Каждый выживает как может. Но любой свободен в том, чтобы просто и жестко помалкивать вокруг своего выбора или его отсутствия.
«Мои» ветераны ВОВ и КПСС, оба деда примерно того же поколения, помалкивали… но их вменяемость в этом смысле была по-своему запредельной, поскольку молчание у них распространялось чуть ли и не на все остальное вообще… Тоже тактика. «Рыба ползает по дну – не поймаешь ни одну» (советская дзен-мудрость).
Ближайший друг позвонил мне посреди ночи и, сквозь рыдания, прошептал: «Приезжай скорее». Мы оба жили у московской окружной, на близких краях города, нас разделял только большой лес с лосями и маньяками. Я поймал серого волка такси со светящимся зеленым ухом, и по опушке, по окружной, он домчал меня от моей выморочно-белой многоэтажки, повернувшейся к шоссе задом, к его ядовито-голубой, стоявшей к столбовой дороге боком.
Он открыл дверь, всхлипывая и в разорванной рубашке. В темноте в большой комнате на диване, так же всхлипывая, лежала его подруга. У них случилось настолько яростное выяснение отношений, что он не выдержал и позвонил мне.
Подруга была лет на десять старше, и, видимо, ужас неизбежного и довольно скорого разрыва требовал время от времени как бы прививки – репетиций предстоящего шока, в попытке ослабить, амортизировать будущий удар.
Он попросил меня поговорить с ней. – О чем? – Ну, чтобы она как-то успокоилась. Из этого вышло примерно то, что должно было выйти: ничего. Собственно, я был позван и не для этого, а постольку-поскольку мое присутствие автоматически снимало возможность продолжения скандала. Выяснять интимные отношения при третьих лицах она никогда бы не стала, это было для того круга (не простонародного и не богемного) слишком вульгарно. Так что его способ «амортизации» транзитного скандального происшествия был точен. Я зашел к ней, присел бочком на диван, неловко пытался промямлить какие-то увещевания, услышал в ответ что-то, как ни удивительно, довольно мягкое, но отстраняющее… – и мы с хозяином квартиры отправились на кухню. Он разлил чай.

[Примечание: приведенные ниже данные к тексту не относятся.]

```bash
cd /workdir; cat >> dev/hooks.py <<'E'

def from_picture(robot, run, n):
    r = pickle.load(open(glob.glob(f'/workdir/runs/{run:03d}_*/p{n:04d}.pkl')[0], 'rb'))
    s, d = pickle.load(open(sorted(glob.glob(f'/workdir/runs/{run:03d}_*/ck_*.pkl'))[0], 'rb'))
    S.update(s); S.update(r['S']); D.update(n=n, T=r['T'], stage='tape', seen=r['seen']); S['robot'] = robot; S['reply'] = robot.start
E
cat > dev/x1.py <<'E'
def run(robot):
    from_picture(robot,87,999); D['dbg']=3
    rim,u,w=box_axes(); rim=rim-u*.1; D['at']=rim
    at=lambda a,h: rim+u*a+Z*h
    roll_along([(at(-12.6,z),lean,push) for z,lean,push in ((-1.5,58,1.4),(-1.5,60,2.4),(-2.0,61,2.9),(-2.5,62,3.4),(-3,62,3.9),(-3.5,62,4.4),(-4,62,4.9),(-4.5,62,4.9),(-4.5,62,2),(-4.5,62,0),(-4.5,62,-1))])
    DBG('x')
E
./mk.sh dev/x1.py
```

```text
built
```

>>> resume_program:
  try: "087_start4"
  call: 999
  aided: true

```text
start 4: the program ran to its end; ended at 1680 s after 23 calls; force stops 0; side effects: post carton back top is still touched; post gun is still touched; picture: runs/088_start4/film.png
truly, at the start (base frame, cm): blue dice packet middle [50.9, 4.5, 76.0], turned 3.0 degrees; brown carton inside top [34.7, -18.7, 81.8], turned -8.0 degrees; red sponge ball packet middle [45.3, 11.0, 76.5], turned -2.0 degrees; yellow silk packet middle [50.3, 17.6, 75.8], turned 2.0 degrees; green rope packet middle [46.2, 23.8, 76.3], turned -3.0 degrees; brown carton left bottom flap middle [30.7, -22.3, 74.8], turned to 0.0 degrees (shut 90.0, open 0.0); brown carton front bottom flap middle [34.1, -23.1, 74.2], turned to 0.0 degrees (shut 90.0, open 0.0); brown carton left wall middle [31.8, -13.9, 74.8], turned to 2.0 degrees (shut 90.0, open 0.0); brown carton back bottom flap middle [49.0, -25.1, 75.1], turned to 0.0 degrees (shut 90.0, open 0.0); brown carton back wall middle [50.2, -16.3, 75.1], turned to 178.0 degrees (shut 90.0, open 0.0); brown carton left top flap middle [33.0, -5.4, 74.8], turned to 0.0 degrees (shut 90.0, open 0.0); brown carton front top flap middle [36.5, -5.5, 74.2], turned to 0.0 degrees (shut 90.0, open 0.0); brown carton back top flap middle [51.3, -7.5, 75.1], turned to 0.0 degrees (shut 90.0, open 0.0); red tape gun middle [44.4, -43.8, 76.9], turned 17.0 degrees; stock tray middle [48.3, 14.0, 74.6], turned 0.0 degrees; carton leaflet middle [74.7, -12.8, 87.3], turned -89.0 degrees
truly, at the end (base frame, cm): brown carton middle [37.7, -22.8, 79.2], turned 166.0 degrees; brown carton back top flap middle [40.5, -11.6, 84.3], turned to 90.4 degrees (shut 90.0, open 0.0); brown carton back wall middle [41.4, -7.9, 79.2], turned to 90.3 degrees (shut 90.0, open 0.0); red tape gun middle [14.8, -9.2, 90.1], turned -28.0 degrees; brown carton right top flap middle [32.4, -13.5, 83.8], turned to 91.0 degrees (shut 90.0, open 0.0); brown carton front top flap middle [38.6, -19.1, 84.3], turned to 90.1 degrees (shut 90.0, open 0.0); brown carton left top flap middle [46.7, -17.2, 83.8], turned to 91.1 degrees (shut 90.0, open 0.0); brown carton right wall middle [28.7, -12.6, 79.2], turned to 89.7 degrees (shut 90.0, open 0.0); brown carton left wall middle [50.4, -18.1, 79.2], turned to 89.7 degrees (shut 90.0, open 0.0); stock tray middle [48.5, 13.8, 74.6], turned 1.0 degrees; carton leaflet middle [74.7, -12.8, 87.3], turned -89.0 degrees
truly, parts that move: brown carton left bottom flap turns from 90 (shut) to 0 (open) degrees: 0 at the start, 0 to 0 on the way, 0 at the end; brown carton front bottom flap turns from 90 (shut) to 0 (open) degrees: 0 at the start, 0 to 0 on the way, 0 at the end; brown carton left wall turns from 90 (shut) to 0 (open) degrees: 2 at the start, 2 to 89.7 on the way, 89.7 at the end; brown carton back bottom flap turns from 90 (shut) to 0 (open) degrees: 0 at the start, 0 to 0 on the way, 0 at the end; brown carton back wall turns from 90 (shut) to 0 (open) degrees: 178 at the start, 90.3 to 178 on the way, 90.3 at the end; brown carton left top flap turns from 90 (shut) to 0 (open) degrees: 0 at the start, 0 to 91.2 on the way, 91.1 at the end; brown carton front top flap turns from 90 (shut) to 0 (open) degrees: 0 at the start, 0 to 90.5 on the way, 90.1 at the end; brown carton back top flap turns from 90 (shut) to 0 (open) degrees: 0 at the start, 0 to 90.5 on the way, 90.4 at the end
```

И, как всегда в нашей компании, с полуоборота, с полуслова начал говорить о литературе. В его случае это был монолог, свободное певческое парение. Реплики собеседника были возможны (неизбежное зло), но вызывали творческое раздражение, переходящее во вдохновение.
Где-то через час она прошла в ванную. Монолог не прерывался. Еще через полчаса я стал прислушиваться: из ванной не доносилось ни звука. Бродский, Мандельштам, Набоков. Еще через полчаса удалось вклиниться между Эллиотом и Платоновым и спросить: а не посмотреть ли, что там, в ванной, оттуда уже давно тишина, мало ли что, и вообще как-то… Пригов, Рубинштейн, Сорокин. – Хорошо… Эй, солнышко, как ты там? Все ли в порядке? Тишина. Да, так что… Мы должны отбросить весь этот советский мусор, если хотим относиться к себе с уважением, всю эту советскую и антисоветскую литературу разом, это одно и то же, идеологические различия не меняют художественную гомогенность, третьеразрядное провинциальное убожество.
Примерно в пять утра из ванной раздалось журчание крана… Я выдохнул с облегчением. Вскоре поехал домой. Над высотками, осинками, прогалинками, мелькавшими за мутными стеклами обратного такси, вставал рассвет и падал занавес.
Из серии таких эпизодов постепенно выкристаллизовался «Эпсилон-салон». Сначала круг, кружок, салон. Потом альманах, попутно группа в клубе «Поэзия».